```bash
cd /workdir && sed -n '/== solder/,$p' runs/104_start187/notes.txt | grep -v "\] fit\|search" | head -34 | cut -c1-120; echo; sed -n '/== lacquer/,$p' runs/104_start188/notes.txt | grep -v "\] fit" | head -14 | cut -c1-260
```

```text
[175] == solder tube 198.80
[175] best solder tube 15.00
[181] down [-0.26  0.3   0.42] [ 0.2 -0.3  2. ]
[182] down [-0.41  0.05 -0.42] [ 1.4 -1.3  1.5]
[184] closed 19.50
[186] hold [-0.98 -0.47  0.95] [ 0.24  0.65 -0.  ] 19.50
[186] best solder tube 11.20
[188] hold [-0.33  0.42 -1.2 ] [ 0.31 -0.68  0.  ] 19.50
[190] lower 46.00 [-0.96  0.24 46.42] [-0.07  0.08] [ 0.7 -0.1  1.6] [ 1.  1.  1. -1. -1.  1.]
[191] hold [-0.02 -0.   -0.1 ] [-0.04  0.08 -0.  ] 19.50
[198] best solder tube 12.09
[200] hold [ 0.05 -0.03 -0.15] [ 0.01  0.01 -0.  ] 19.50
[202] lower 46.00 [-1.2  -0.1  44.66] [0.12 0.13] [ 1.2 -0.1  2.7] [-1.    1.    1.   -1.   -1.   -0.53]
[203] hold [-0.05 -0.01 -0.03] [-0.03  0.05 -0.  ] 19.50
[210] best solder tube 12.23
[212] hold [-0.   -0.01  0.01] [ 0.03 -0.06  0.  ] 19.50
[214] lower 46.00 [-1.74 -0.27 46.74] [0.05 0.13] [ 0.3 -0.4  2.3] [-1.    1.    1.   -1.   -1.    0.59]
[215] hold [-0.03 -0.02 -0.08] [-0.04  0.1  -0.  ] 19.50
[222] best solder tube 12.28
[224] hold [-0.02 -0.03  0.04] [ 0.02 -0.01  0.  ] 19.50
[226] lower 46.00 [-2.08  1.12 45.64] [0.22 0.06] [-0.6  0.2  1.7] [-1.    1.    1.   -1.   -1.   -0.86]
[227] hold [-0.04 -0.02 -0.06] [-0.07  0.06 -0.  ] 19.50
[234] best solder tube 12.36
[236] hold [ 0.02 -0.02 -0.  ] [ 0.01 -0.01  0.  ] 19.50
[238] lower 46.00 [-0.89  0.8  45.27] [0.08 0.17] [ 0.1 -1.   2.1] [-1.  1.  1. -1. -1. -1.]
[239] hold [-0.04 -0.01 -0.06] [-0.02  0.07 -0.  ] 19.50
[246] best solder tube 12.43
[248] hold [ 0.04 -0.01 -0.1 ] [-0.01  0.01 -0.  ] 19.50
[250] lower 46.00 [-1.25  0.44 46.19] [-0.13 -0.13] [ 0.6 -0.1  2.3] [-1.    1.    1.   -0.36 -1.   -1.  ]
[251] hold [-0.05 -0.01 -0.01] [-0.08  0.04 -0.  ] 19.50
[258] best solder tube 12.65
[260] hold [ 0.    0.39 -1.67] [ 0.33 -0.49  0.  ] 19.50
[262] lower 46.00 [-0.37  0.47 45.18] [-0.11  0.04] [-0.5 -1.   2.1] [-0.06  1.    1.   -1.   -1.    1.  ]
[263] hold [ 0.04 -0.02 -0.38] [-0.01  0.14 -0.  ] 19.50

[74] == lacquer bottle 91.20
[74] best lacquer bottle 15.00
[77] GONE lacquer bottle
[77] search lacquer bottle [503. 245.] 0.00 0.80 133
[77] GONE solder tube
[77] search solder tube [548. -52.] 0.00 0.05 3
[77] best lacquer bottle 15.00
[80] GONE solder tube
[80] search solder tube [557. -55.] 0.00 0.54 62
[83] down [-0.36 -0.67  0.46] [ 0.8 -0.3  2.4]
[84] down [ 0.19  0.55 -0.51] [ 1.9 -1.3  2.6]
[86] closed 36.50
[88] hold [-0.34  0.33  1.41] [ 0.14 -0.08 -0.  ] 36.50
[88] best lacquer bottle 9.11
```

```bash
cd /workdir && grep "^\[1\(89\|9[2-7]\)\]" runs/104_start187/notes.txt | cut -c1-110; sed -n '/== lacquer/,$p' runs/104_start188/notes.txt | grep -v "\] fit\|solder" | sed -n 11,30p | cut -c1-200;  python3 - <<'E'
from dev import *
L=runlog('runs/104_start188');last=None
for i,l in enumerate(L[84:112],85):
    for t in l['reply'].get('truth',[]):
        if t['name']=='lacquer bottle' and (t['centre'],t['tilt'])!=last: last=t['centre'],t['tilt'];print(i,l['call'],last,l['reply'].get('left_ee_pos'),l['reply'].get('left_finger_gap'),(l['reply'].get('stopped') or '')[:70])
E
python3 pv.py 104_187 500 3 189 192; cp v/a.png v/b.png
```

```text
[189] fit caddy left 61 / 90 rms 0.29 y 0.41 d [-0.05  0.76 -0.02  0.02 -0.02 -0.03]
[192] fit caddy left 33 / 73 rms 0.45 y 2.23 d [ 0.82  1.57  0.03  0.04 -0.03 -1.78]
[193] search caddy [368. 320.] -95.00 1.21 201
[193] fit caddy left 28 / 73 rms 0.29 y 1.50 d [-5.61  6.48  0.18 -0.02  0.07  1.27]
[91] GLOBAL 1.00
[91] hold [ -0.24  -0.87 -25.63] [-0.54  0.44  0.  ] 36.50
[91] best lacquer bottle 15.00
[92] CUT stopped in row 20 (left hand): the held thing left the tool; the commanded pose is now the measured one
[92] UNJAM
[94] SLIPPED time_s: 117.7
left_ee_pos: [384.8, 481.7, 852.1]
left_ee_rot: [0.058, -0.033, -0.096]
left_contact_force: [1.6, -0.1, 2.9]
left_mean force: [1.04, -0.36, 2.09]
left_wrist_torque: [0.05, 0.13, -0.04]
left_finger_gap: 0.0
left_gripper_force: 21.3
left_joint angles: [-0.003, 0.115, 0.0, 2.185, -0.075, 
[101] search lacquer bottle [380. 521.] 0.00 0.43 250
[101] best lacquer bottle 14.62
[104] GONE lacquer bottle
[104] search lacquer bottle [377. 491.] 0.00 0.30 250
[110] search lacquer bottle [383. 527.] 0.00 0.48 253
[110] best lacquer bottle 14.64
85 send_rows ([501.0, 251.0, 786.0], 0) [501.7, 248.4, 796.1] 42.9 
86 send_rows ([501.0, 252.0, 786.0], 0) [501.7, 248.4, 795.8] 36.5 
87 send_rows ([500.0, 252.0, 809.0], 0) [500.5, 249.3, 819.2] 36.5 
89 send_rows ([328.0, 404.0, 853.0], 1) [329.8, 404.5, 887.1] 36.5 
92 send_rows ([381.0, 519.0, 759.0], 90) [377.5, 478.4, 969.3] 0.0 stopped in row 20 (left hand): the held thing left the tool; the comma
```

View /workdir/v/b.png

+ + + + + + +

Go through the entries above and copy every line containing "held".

[92] CUT stopped in row 20 (left hand): the held thing left the tool; the commanded pose is now the measured one
92 send_rows ([381.0, 519.0, 759.0], 90) [377.5, 478.4, 969.3] 0.0 stopped in row 20 (left hand): the held thing left the tool; the comma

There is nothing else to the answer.